Among those are children between the ages of 5 and 11 who have been eligible since the beginning of November. Some 82,000 children — about 30 percent of those in this age group — have received at least one dose of a vaccine, state data released this week shows. About 50,000, or just under 18 percent, are now fully vaccinated.
But the state’s data suggests vaccinations among younger children are mostly occurring in suburban communities. In the towns of Westport, New Canaan and Woodbridge, more than half of children in this age bracket have received at least one dose of a vaccine, state data shows. Meanwhile, the cities of Bridgeport, Waterbury and Hartford report less than 12 percent of children in that age group have started vaccination.
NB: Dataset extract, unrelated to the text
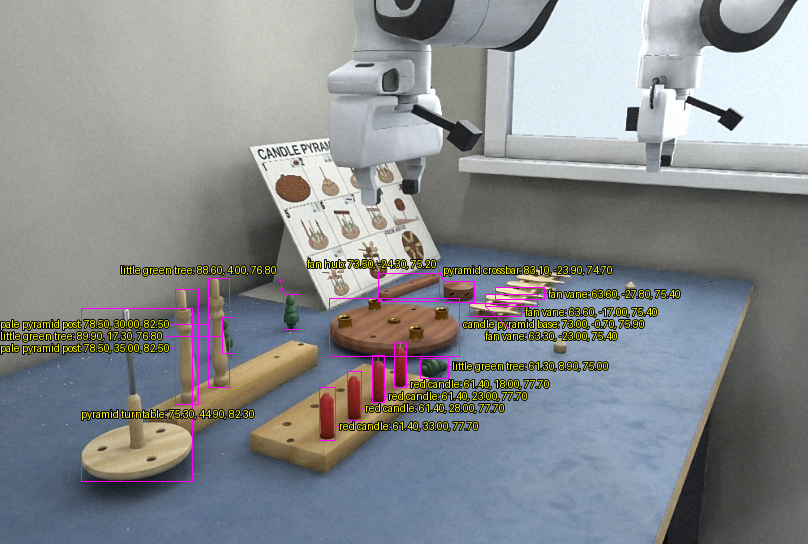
That trend is broadly similar to how vaccines rolled out to other age groups throughout the year. Statewide, a little under 86 percent of Connecticut residents have received at least one dose of vaccine, according to data from the Centers for Disease Control and Prevention. But the state’s data by town shows rural communities in the east are lagging behind the rest of Connecticut in vaccination rates, along with some major cities.
Lamont said the state is making “a big effort” to convince parents of the importance of getting their children vaccinated, using trusted advocates — particularly in disadvantaged communities.
But he acknowledged some of the challenges posed by vaccinated the state’s younger children.
“These are 6-year-old kids, so a lot of them didn’t want to be the very first in the class to get the vaccination,” he said Friday. “But now it’s a couple of months later you’ll find a lot of your classmates have gotten vaccinated and they feel a lot safer for it, so I think this will begin to solve itself over the next month or two.”